Agora, relativamente ao “Programão” e o facto do mesmo ter por base endividamento contraído pelas empresas sempre com as garantias do estado, e correndo o risco de entrar por um tema para especialista que não sou (mas o Dr. Tavares Moreira fará o favor de complementar ou corrigir o meu raciocínio), preferia que os investimentos fossem feitos com verbas do orçamento do estado. Parece-me completamente desadequado para o estado, as concessões aos privados que vêm estado na moda desde que o Eng. Guterres quis executar o Plano Rodoviário todo em 3 ou 4 anos. Foi a maior asneira e agora querem repeti-la em todas as frentes possíveis.

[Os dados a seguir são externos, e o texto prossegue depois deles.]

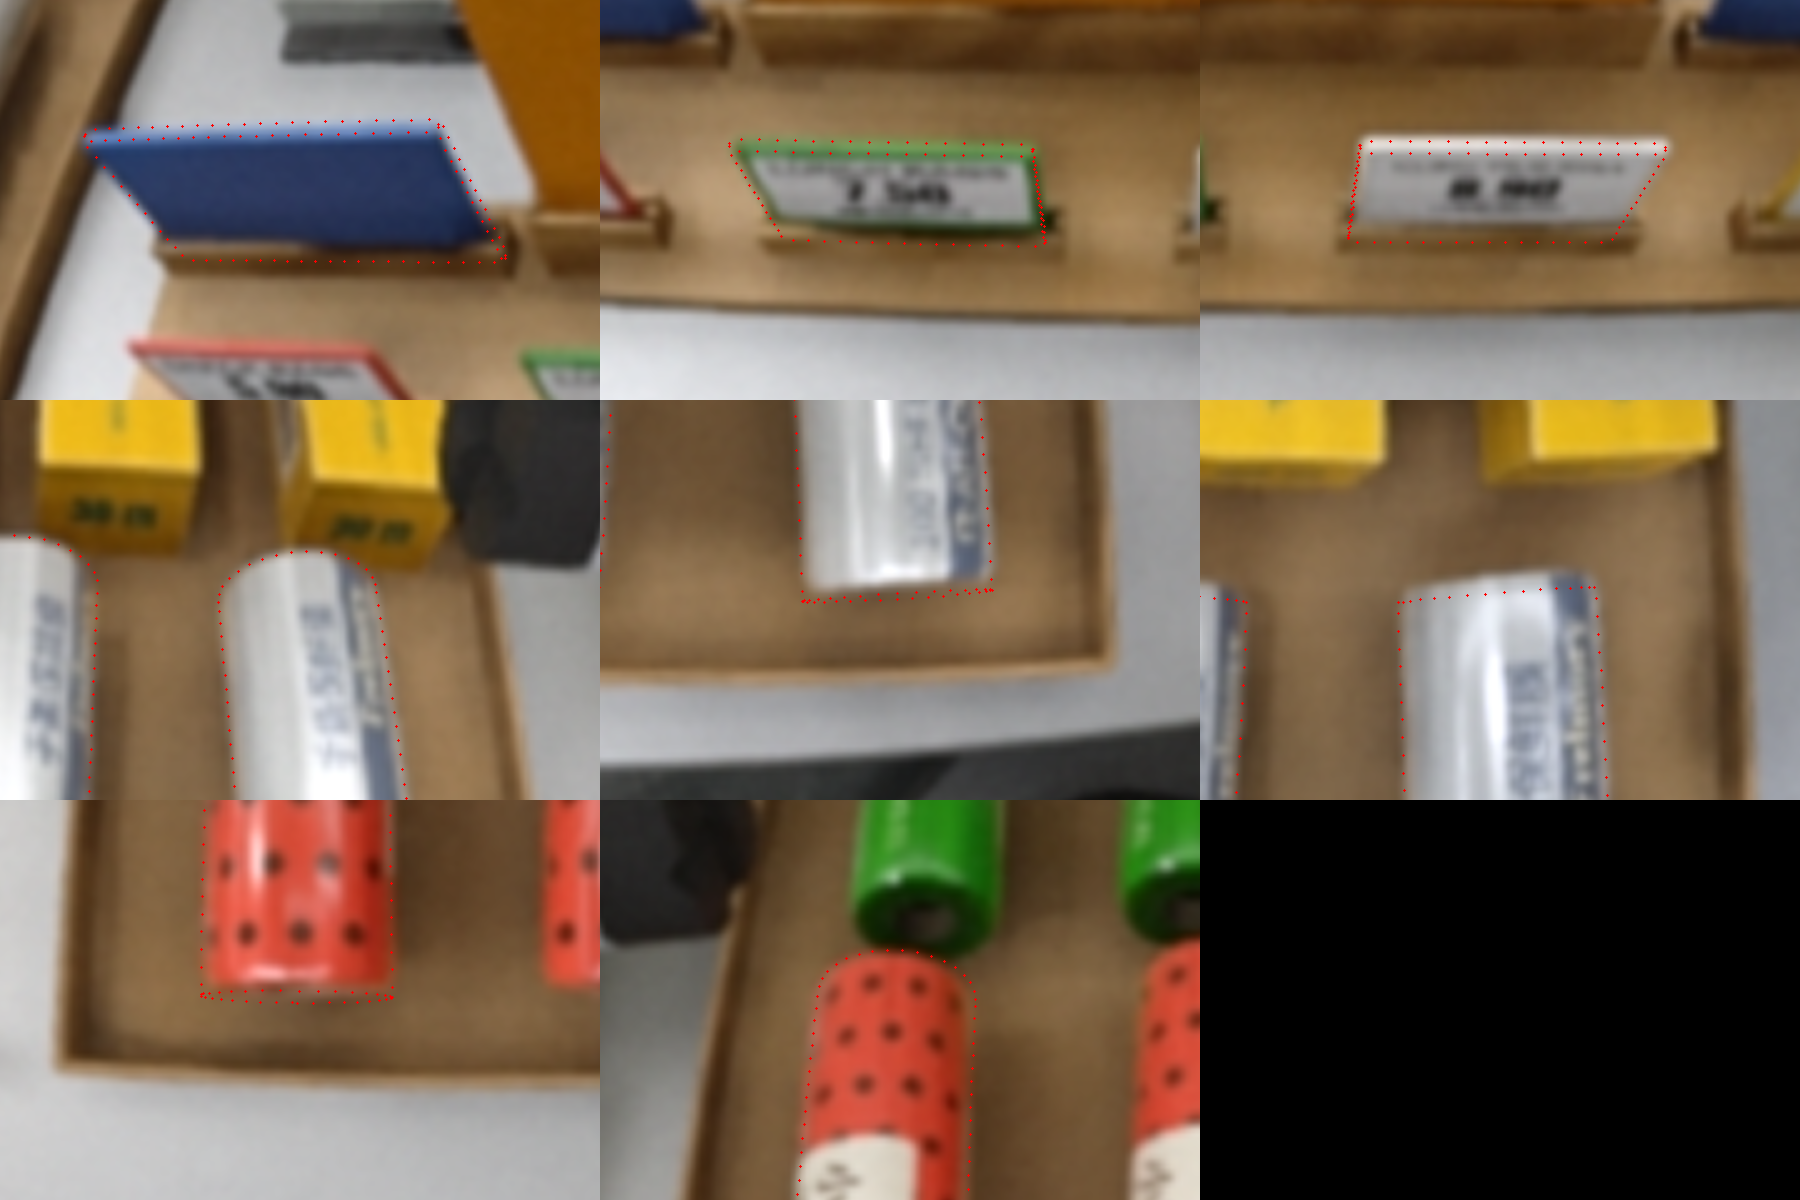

Caros Comentadores Tonibler, rxc, Rui Fonseca e Agitador,
Quero em 1º lugar confessar-lhes que partilho muitas das vossas preocupações...
Também eu duvido da capacidade dos nossos organismos para gerir sistemas de incentivos e das empresas os utilizarem de modo eficiente...
A tendência generalizada e ancestral para a empatocracia e a utilização da velha "cunha" de parentes ou amigos da política fazem com que estes sistemas de incentivos se transformem em máquinas emperradas e viciadas...
Quanto a reduções da carga fiscal, já sabemos o que aí vem...nada ou agravamentos mais ou menos disfarçados...
E o que se sabe da aplicação das medidas fiscais que discriminam positivamente as PME's do interior? Nada ou quase nada, não existe informação e a percepção que se tem é de que essas medidas se não foram ineficazes pouco mais terão sido...
Seria necessário, para termos um esquema de apoio eficiente, que este fosse extremamente simples, universal, quase sem intervenção burocrática...será possível?
Admito que apenas uma entidade na administração publica tenha condições para administrar esse esquema: a AICEP.